On February second, 1907, an information was filed in the office of the clerk of the circuit court of McDonald county, by the prosecuting attorney, charging the defendant with selling liquor in violation of the Local Option Law, on the--- day of June, 1906. On August 15, 1907, an amended information was filed, charging the sale of liquor in violation of the Local *313Option Law on the - day of June, 1906, and, at the same term, defendant was tried by a jury, convicted and punishment assessed at a fine of six hundred dollars. Motion for a new trial was filed, which was continued for hearing until the January term, 1908, at Avhich time it was overruled. Judgment entered, and defendant has appealed.

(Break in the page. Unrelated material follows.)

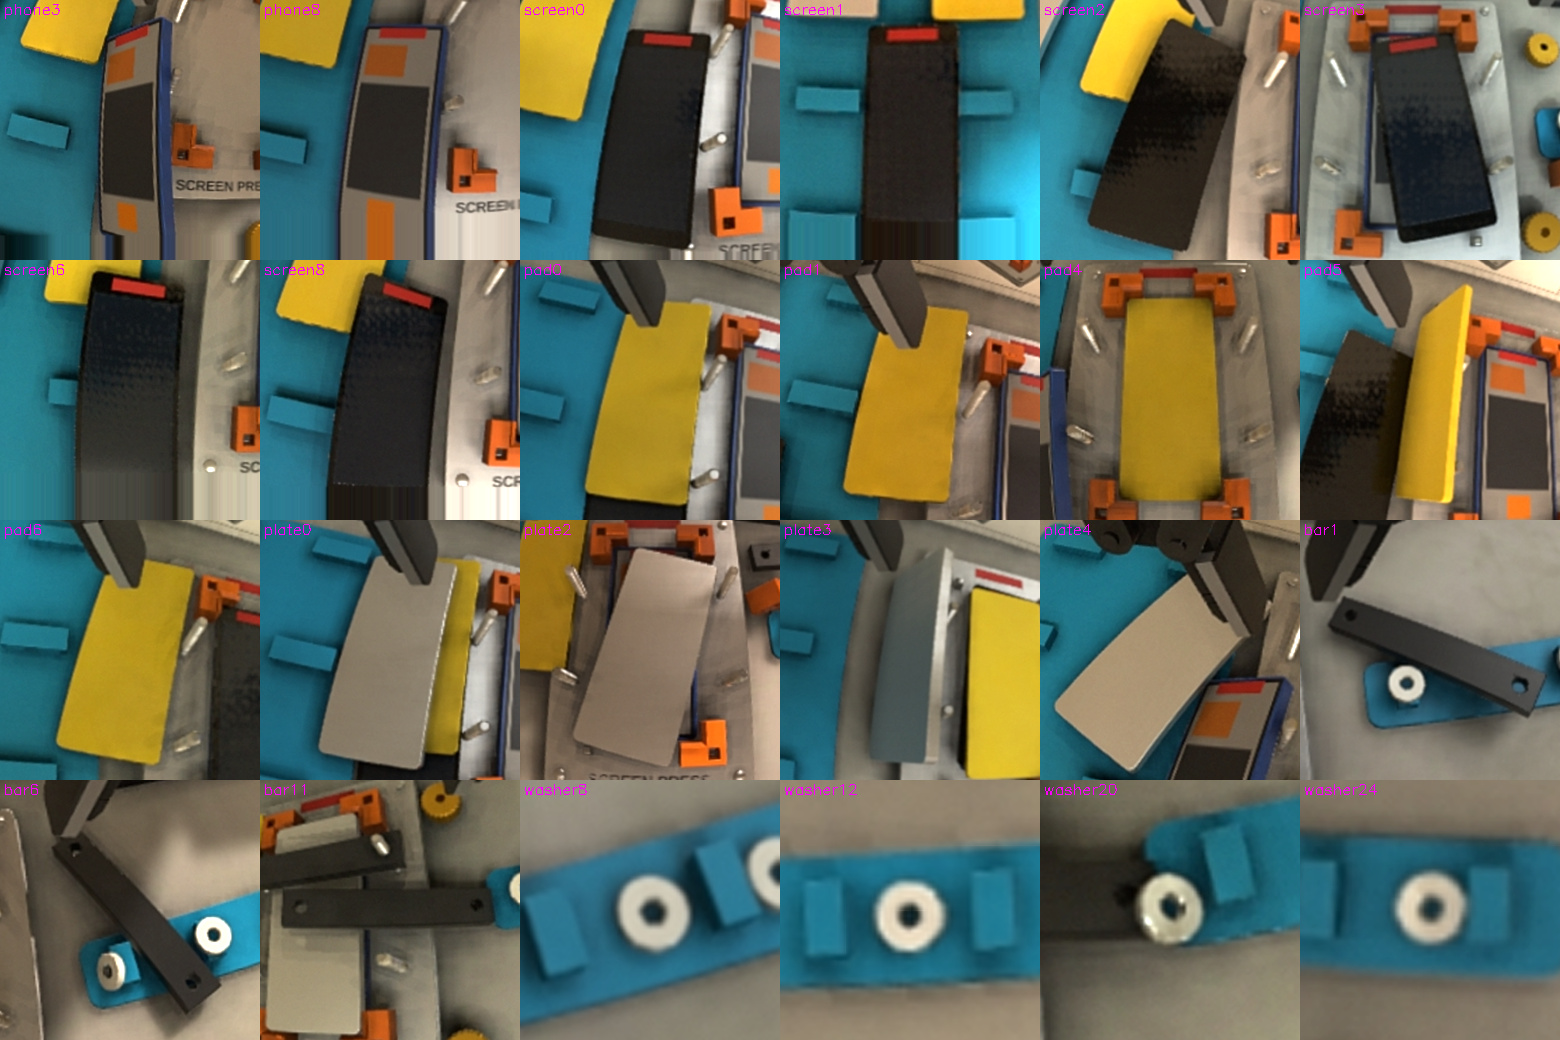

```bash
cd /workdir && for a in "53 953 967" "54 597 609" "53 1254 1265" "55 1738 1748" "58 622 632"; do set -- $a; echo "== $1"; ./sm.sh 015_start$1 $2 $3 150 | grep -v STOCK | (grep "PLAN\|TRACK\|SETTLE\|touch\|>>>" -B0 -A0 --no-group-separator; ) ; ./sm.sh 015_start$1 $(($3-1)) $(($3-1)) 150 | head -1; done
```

To secure the reversal of the judgment, defendant now contends that the information, on which it was tried, was, in fact, a substitution and not an amendment to the original information. We deem this matter immaterial, as defendant went to trial upon it without the issuing of a capias, so that in that state of the record it was immaterial whether it be deemed a substitution or an amendment.

It is next contended that the information having been filed August 15, 1907, charging the sale of liquor to have occurred on the-day of June, 1906, that the information shows on its face that the offense was barred by the Statute of Limitations and will not support a conviction.

The offense charged is a misdemeanor, and time is not of the essence of the offense; hence, its commission could be shown on any day within a year before the filing of the information, and the allegation as to date in the information is wholly immaterial under our statute. [Revised Statutes of 1899, section 2535.] All that is required in cases in which time is not of the essence of the offense is that the proof of the commission of the offense shall be within the period of the Statute of Limitations, which, in this case, would be one year.

By an examination of the transcript in this case we learn that the evidence shows the sale to have occurred in September, 1906. This information having been filed on August 15, 1907, the proof shows the sale to be vrithin one year prior to the filing of the information, and is sufficient. [State v. Finley, 77 Mo. 338; *314State v. Hughes, 82 Mo. 86; State v. Bennett, 102 Mo. 356.]

It is also contended that the record does not show that the jury who tried the case were sworn before hearing the testimony. All the record says in relation to the jury is “Now comes the following jury” (naming them). The Supreme Court of this State, by whose decisions we are bound, has held that in criminal cases it is essential that the record show that the jury was sworn. [State v. Mitchell, 199 Mo. 105.]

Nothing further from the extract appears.